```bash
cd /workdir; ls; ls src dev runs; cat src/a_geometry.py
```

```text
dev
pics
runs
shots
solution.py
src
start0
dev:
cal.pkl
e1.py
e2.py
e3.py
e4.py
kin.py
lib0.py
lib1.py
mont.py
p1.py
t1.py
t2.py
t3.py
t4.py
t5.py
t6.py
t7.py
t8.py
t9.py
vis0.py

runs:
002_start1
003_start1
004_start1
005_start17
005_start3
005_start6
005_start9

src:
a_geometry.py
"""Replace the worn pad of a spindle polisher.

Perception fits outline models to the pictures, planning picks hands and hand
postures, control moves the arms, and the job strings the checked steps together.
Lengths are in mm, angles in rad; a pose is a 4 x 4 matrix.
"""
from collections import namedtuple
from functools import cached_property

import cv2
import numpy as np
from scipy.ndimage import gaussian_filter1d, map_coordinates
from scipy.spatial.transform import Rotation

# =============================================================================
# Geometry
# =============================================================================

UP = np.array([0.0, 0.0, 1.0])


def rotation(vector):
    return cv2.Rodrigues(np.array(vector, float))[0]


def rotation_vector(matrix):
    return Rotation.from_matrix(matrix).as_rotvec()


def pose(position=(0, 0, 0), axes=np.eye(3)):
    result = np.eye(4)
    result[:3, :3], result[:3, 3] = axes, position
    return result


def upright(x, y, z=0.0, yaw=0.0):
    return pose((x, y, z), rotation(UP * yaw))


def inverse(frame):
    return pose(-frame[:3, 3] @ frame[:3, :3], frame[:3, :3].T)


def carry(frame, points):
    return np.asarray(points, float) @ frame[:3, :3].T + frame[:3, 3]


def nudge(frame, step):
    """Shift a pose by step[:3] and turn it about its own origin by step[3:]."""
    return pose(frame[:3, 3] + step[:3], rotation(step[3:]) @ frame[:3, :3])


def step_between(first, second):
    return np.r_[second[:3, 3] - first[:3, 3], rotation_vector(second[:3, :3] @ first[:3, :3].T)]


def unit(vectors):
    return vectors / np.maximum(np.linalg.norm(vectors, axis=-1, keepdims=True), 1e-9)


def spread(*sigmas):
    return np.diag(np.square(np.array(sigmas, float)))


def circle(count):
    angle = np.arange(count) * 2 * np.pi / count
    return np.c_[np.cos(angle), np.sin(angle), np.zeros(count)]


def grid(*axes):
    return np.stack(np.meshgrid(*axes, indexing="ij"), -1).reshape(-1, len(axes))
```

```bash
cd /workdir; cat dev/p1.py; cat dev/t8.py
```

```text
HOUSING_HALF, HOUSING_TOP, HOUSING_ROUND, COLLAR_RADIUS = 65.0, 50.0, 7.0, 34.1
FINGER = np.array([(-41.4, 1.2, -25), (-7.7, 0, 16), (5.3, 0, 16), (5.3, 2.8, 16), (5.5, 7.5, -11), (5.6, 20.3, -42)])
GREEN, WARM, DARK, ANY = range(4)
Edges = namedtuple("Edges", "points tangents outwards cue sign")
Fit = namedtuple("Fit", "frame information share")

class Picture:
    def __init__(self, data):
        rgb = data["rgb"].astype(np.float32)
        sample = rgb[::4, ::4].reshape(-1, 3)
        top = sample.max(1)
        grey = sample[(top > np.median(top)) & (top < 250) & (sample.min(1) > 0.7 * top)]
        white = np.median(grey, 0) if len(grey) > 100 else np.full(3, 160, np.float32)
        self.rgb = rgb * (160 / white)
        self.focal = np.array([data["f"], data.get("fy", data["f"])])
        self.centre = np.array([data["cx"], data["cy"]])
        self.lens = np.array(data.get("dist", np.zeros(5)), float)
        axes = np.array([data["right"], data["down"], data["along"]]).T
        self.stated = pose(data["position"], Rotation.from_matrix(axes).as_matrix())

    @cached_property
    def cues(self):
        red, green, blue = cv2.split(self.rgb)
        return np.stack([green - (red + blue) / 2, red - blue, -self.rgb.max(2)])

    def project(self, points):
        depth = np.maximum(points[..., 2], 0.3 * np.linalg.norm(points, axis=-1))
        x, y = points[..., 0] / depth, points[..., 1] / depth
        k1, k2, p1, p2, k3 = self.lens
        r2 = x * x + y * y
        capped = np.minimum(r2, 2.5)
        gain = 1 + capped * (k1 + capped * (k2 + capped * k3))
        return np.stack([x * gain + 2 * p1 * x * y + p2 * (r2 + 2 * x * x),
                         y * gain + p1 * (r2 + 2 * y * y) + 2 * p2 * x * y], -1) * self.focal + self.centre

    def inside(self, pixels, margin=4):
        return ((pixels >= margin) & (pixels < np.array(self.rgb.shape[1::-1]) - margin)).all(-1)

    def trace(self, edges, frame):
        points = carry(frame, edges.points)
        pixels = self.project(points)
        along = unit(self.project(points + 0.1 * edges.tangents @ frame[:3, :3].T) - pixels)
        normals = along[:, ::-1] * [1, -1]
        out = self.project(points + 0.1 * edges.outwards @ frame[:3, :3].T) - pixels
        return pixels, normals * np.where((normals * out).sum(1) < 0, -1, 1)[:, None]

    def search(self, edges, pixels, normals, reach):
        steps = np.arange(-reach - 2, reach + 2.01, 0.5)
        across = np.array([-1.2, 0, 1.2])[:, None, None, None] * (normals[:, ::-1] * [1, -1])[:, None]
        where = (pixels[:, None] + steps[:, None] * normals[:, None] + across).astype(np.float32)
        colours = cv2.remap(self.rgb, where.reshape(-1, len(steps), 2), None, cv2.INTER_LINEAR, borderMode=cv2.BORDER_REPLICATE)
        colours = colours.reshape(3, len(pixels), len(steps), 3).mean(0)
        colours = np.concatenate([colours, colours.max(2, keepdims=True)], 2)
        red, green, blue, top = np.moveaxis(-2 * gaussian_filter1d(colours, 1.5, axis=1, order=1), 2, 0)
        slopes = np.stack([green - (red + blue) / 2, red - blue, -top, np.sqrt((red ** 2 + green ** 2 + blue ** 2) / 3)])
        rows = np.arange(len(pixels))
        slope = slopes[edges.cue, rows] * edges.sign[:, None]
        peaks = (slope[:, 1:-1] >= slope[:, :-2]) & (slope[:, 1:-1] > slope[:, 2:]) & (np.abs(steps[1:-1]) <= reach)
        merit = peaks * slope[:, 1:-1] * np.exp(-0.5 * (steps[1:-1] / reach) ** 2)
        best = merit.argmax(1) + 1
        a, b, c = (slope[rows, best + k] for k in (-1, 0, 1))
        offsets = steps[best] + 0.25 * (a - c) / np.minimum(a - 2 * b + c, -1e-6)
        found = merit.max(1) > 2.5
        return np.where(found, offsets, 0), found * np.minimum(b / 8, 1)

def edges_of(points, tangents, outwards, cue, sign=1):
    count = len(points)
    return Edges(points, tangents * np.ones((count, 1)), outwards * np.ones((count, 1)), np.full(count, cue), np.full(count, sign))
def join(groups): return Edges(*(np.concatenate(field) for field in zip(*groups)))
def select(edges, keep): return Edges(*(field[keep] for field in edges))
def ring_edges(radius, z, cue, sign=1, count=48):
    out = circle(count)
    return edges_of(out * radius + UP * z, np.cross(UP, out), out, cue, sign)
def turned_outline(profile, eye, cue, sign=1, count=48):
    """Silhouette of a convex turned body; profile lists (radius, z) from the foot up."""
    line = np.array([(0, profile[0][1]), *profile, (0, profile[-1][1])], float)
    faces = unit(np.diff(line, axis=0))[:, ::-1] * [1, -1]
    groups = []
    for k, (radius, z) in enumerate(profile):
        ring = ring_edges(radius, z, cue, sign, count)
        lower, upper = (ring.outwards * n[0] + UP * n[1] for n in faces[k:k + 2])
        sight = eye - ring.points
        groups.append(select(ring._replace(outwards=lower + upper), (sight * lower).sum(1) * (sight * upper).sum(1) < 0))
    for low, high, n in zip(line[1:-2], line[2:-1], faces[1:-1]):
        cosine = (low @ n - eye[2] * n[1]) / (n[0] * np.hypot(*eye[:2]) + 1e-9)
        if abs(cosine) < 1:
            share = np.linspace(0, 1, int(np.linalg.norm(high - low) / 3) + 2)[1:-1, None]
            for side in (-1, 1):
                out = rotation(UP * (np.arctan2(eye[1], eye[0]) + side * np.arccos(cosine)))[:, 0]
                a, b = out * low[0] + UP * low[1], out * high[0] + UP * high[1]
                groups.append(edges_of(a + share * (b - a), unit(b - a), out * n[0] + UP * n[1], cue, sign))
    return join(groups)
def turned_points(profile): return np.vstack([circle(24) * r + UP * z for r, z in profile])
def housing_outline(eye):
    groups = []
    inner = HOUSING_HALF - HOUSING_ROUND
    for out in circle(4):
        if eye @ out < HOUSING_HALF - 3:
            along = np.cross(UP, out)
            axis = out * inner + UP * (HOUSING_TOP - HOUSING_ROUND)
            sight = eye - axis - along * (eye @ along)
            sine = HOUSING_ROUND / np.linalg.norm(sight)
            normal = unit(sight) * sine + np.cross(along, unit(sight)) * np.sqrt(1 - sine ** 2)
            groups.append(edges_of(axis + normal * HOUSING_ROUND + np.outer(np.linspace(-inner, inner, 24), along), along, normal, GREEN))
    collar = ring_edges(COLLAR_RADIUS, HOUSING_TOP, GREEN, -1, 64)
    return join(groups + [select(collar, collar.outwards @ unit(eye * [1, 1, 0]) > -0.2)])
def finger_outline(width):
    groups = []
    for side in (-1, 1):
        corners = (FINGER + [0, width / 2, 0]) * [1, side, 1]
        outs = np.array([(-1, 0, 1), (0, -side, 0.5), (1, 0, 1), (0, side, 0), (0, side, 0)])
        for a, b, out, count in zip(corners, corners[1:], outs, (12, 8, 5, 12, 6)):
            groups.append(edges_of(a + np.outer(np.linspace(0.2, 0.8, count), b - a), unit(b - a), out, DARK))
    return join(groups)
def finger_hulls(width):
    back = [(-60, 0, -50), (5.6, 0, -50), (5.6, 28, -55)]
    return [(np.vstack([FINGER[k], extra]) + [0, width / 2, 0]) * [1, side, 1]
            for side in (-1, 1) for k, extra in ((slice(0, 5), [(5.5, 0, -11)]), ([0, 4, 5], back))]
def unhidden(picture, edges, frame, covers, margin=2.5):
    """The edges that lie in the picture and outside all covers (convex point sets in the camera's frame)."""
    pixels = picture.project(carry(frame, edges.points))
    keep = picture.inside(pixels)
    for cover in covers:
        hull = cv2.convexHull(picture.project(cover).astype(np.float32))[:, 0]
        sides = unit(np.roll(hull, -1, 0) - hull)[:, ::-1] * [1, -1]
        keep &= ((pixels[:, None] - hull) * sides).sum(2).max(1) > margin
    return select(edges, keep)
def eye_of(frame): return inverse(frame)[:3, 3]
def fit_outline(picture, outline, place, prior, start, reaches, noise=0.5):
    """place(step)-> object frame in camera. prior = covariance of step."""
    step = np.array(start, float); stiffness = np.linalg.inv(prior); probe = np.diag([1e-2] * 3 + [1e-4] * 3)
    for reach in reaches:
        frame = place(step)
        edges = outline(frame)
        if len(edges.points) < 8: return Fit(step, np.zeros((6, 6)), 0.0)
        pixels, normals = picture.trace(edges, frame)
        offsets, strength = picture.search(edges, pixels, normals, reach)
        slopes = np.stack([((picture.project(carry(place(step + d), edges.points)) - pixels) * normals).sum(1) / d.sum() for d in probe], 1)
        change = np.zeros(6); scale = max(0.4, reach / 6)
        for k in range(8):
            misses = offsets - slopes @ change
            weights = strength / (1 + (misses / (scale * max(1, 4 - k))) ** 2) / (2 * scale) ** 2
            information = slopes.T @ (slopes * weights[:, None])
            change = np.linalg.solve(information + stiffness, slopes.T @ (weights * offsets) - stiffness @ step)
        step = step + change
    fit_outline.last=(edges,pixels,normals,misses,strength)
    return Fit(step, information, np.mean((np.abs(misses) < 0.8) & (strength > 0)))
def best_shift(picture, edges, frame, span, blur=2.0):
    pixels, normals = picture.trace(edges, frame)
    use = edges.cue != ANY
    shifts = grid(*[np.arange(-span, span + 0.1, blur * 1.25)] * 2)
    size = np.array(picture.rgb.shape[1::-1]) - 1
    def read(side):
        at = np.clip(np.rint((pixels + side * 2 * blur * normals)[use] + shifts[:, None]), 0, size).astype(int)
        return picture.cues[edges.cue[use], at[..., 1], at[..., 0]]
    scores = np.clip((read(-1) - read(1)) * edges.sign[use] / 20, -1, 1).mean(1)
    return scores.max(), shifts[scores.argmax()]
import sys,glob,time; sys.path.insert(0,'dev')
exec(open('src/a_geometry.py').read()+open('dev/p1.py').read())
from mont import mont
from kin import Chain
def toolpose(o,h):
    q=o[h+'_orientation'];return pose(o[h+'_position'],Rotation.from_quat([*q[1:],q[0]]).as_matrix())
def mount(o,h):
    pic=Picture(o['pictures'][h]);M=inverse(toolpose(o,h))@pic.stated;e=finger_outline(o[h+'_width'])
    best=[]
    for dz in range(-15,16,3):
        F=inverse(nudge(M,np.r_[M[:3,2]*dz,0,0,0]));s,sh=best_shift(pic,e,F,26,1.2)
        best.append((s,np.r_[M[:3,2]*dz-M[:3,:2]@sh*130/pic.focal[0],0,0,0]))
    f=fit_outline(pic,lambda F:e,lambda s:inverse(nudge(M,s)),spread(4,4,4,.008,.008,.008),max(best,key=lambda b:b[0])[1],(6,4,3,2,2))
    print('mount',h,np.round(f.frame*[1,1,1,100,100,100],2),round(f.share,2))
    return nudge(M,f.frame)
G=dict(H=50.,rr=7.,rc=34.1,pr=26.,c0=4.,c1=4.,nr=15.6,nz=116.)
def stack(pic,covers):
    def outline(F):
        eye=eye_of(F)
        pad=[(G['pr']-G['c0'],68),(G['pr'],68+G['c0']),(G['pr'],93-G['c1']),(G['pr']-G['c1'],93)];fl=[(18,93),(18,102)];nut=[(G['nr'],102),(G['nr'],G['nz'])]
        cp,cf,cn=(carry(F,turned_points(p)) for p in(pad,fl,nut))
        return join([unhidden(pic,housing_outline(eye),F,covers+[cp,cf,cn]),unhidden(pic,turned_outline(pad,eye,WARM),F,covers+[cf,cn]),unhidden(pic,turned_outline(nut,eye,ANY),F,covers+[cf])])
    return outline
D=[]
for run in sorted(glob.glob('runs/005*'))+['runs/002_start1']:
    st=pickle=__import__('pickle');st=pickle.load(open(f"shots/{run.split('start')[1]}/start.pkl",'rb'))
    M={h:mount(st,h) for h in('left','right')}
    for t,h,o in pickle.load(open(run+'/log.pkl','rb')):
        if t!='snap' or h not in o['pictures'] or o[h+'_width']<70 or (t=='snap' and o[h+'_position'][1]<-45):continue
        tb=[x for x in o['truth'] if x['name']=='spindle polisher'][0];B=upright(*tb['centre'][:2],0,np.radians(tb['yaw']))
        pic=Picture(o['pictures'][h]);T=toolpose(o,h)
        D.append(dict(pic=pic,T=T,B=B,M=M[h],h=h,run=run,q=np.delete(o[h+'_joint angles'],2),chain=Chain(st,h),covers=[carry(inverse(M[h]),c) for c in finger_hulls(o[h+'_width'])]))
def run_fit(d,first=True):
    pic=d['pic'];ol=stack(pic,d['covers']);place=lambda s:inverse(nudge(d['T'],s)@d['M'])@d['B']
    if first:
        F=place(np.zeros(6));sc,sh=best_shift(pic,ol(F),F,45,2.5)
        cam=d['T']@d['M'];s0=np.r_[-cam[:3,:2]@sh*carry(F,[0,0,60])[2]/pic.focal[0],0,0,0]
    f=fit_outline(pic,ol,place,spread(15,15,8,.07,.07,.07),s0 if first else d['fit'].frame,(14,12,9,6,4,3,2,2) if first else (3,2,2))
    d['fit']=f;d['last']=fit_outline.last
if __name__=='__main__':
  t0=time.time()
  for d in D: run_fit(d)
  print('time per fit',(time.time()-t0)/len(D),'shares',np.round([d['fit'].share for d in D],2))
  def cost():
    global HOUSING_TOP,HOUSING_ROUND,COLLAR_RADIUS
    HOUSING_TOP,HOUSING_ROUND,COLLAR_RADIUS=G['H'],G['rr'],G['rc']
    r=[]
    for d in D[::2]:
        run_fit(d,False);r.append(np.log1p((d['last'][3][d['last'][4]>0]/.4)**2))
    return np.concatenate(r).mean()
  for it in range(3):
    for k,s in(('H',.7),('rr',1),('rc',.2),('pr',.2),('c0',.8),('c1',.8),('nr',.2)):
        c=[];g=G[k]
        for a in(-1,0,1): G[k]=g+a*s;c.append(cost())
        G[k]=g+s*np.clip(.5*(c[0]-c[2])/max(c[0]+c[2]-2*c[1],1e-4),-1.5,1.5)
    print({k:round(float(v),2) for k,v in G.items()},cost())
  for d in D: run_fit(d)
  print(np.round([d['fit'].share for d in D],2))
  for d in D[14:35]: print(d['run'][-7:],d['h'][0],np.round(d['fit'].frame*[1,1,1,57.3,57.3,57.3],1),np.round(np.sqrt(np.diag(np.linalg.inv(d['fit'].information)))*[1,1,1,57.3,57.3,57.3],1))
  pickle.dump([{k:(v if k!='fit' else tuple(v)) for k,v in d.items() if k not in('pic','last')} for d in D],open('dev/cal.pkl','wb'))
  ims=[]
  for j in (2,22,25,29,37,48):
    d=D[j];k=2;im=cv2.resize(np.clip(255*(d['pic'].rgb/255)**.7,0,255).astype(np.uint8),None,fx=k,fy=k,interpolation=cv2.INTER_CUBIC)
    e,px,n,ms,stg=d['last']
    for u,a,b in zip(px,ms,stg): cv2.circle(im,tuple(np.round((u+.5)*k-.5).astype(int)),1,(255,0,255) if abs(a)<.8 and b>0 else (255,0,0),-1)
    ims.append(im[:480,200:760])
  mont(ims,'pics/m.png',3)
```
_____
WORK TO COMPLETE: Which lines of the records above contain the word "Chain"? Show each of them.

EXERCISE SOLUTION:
from kin import Chain
        D.append(dict(pic=pic,T=T,B=B,M=M[h],h=h,run=run,q=np.delete(o[h+'_joint angles'],2),chain=Chain(st,h),covers=[carry(inverse(M[h]),c) for c in finger_hulls(o[h+'_width'])]))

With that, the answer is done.